Reduction in fluoroquinolone use following introduction of ertapenem to hospital formulary associated with improvement in susceptibility of Pseudomonas aeruginosa to group 2 carbapenems: a 10-year study.
Department of Medicine, Division of Infectious Diseases, Brody School of Medicine at East Carolina University.
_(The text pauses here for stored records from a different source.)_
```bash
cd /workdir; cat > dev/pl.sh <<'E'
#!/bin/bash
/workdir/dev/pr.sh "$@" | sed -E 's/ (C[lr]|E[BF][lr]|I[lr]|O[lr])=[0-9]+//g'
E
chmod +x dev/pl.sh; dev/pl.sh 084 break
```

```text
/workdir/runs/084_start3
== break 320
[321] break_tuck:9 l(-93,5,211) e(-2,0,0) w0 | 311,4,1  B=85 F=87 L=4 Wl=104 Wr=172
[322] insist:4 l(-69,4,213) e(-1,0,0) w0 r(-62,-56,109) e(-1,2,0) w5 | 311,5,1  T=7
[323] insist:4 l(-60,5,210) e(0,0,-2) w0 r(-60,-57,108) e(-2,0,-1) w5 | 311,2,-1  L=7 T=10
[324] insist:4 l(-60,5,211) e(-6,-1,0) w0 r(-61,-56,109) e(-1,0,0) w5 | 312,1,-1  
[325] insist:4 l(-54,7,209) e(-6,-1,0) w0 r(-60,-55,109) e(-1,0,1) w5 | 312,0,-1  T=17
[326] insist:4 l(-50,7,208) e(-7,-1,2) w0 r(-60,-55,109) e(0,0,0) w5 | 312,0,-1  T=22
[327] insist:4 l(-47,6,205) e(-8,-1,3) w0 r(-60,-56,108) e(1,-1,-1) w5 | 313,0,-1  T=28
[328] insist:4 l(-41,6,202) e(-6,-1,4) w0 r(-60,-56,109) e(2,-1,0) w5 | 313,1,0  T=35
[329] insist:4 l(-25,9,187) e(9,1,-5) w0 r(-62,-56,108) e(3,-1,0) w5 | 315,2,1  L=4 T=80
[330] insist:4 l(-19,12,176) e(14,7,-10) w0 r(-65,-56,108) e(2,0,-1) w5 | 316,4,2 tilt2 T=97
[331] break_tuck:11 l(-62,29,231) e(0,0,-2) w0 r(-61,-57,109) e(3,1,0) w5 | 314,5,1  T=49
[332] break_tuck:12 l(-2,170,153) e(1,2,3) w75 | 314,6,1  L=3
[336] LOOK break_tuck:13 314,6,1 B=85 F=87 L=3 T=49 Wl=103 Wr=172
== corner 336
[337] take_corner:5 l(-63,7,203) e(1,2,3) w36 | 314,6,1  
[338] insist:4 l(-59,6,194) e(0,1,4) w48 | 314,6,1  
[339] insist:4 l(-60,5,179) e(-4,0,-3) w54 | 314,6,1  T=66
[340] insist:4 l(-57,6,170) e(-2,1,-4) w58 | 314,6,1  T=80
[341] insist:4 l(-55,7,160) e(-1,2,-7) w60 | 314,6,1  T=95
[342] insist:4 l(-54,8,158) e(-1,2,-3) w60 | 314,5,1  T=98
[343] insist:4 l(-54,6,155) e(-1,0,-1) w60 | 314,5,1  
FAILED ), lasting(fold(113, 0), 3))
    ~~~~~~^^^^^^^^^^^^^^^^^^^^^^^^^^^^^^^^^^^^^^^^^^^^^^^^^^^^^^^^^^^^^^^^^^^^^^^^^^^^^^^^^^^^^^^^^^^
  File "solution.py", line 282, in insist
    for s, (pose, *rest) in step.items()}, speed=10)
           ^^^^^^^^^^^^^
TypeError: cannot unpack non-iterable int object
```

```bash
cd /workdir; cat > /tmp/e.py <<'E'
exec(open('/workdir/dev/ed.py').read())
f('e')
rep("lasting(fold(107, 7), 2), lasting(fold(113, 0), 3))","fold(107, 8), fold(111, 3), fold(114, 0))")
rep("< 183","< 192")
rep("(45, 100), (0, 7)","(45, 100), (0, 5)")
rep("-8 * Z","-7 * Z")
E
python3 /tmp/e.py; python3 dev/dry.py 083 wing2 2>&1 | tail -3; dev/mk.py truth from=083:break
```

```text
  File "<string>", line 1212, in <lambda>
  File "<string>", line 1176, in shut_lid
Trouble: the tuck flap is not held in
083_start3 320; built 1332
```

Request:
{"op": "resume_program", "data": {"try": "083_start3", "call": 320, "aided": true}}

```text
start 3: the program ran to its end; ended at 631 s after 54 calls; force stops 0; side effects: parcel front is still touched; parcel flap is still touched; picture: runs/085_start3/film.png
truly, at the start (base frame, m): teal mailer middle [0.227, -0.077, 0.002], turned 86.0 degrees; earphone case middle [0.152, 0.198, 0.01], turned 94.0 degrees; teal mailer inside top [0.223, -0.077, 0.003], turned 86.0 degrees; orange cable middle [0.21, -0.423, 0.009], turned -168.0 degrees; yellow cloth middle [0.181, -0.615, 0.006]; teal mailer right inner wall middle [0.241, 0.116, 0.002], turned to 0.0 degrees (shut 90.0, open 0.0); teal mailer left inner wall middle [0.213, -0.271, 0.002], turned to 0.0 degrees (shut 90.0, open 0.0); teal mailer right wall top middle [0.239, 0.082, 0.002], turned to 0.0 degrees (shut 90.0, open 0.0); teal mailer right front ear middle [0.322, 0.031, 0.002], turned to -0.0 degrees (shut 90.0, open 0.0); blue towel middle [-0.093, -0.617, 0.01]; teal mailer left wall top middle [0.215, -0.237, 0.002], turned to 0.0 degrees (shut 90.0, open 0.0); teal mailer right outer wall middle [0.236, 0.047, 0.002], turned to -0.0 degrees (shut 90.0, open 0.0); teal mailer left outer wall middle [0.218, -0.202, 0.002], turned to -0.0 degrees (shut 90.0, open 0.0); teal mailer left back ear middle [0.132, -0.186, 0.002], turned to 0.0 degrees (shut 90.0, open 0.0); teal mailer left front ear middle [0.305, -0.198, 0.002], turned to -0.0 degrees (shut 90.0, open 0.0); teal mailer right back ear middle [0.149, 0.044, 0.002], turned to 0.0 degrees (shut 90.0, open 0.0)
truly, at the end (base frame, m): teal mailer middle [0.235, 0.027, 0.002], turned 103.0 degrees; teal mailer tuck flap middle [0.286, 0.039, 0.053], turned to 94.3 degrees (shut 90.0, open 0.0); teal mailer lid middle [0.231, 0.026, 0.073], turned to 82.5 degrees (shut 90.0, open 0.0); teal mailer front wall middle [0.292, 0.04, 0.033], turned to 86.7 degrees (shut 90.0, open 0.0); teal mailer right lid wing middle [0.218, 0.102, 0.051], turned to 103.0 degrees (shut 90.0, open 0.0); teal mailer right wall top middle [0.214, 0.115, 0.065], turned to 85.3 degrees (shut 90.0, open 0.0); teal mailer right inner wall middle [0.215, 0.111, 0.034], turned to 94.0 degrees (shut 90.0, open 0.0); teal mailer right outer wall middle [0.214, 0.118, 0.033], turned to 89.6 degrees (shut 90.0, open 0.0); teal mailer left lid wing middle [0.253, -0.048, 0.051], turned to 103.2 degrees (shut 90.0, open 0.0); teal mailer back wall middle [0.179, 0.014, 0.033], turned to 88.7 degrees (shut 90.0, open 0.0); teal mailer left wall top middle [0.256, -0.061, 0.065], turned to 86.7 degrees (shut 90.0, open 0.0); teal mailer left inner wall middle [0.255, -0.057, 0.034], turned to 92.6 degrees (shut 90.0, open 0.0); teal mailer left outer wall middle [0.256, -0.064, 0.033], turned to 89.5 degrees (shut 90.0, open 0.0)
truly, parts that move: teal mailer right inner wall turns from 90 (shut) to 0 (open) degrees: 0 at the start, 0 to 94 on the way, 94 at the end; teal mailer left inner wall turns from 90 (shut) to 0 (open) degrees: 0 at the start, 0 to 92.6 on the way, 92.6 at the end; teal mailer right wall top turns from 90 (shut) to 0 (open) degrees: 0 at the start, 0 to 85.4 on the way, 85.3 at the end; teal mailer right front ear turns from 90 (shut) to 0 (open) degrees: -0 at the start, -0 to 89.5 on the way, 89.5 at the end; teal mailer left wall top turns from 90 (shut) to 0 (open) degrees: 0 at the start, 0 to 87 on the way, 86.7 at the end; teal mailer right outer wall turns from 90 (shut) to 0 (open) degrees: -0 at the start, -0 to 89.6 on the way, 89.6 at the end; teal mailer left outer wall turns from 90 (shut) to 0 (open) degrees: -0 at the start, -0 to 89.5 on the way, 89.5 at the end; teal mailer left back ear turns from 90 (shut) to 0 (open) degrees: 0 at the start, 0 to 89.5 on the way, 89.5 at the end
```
We examined the effect of the addition of ertapenem to our hospital formulary on the resistance of nosocomial Pseudomonas aeruginosa to group 2 carbapenems (imipenem, meropenem, and doripenem). This was a retrospective, observational study conducted between January 1, 2000 and January 31, 2009 at a large, tertiary-care hospital. ARIMA regression models were used to evaluate the effect of ertapenem use on the susceptibility of Pseudomonas aeruginosa to group 2 carbapenems as well as on the usage of the group 2 carbapenems, ciprofloxacin, and other anti-pseudonomal drugs (i.e., tobramycin, cefepime, and piperacillin-tazobactam). Resistance was expressed as a percentage of total isolates as well as the number of carbapenem-resistant bacterial isolates per 10,000 patient days. Pearson correlation was used to assess the relationship between antibiotic use and carbapenem resistance. Following the addition of ertapenem to the formulary, there was a statistically significant decrease in the percentage of Pseudomonas aeruginosa isolates resistant to the group 2 carbapenems (p=0.003). Group 2 carbapenem use and the number of carbapenem-resistant Pseudomonas aeruginosa isolates per 10,000 patient days did not change significantly over the time period. There was a large decrease in the use of ciprofloxacin (p=0.0033), and there was a correlation of ciprofloxacin use with the percentage of isolates resistant to the group 2 carbapenems (ρ=0.47, p=0.002). We suspect that the improvement in susceptibility of Pseudomonas aeruginosa to group 2 carbapenems was related to a decrease in ciprofloxacin use.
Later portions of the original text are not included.